Reference of 37366-09-9, Chemistry can be defined as the study of matter and the changes it undergoes. You¡¯ll sometimes hear it called the central science because it is the connection between physics and all the other sciences, starting with biology.37366-09-9, Name is Dichloro(benzene)ruthenium(II) dimer, molecular formula is C12H12Cl4Ru2. In a patent, introducing its new discovery.

Synthesis, characterization and biological evaluation of cationic organoruthenium(ii) fluorene complexes: Influence of the nature of the counteranion

In this study, five ruthenium arene complexes with fluorene-bearing N,N-(1) and N,O-(2) donor Schiff base ligands were synthesized and fully characterized. Cationic ruthenium complexes 3[X], ([Ru(eta6-C6H6)(Cl)(fluorene-NCH-pyridine)][X] (where X = BF4, PF6, BPh4), were obtained by reacting ligand 1 with [Ru(eta6-C6H6)Cl2]2 in the presence of NH4X salts, whereas neutral complex 4, Ru(eta6-C6H6)(Cl)(fluorene-NCH-naphtholate), was isolated by reacting ligand 2 with the same precursor. It was possible to obtain a cationic version of the latter, 5[BF4], by reacting 4 with AgBF4 in the presence of pyridine. All compounds were fully characterized by NMR and HR-ESI-MS whereas some of them were also analyzed by single crystal X-ray analysis. Their in vitro antiproliferative activity was also assessed in human breast cancer cell lines, notably MCF-7 and T47D. Complex 4 and its cationic counterpart 5[BF4] were found to be the most cytotoxic compounds of the series (IC50 = 6.2-16.2 muM) and displayed higher antiproliferative activities than cisplatin in both cell lines. It was found that 5[BF4] undergoes a ligand exchange reaction and readily converts to 4 in the presence of 0.1 M NaCl, explaining the similarity in their observed cytotoxicities.

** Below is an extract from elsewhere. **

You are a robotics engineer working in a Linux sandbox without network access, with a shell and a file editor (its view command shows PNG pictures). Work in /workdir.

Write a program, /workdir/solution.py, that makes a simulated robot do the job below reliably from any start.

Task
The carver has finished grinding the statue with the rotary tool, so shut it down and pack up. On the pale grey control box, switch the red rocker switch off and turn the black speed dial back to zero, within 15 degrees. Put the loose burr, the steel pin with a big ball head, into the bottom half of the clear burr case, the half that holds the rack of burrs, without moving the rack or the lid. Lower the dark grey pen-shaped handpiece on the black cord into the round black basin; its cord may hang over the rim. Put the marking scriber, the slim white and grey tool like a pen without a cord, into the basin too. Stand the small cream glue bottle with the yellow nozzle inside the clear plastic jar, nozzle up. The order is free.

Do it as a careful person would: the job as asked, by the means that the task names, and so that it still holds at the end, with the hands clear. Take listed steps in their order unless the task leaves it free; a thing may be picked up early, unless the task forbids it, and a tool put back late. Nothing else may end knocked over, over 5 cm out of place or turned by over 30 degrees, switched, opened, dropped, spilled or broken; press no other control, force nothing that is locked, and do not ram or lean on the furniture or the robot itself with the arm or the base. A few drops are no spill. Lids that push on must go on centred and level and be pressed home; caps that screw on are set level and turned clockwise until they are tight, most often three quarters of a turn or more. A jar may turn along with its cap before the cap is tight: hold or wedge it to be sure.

Whereas 3[BF4] and 3[PF6] were found inactive at the tested concentrations, 3[BPh4] displayed a considerable cytotoxicity (IC50 = 16.7-27.8 muM). Notably, 3[BPh4], 4 (and 5[BF4]) were active against T47D, a cisplatin resistant cell line. Interestingly, 4 (16.4 muM) was found to be less cytotoxic than 3[BPh4] and cisplatin (6.6 and 7.9 muM, respectively) in breast healthy cells (MCF-12A). However, in comparison to 4 and cisplatin (at 10 muM), a lower in vivo toxicity was observed for complex 3[BPh4] on the development of zebrafish (Danio rerio) embryos.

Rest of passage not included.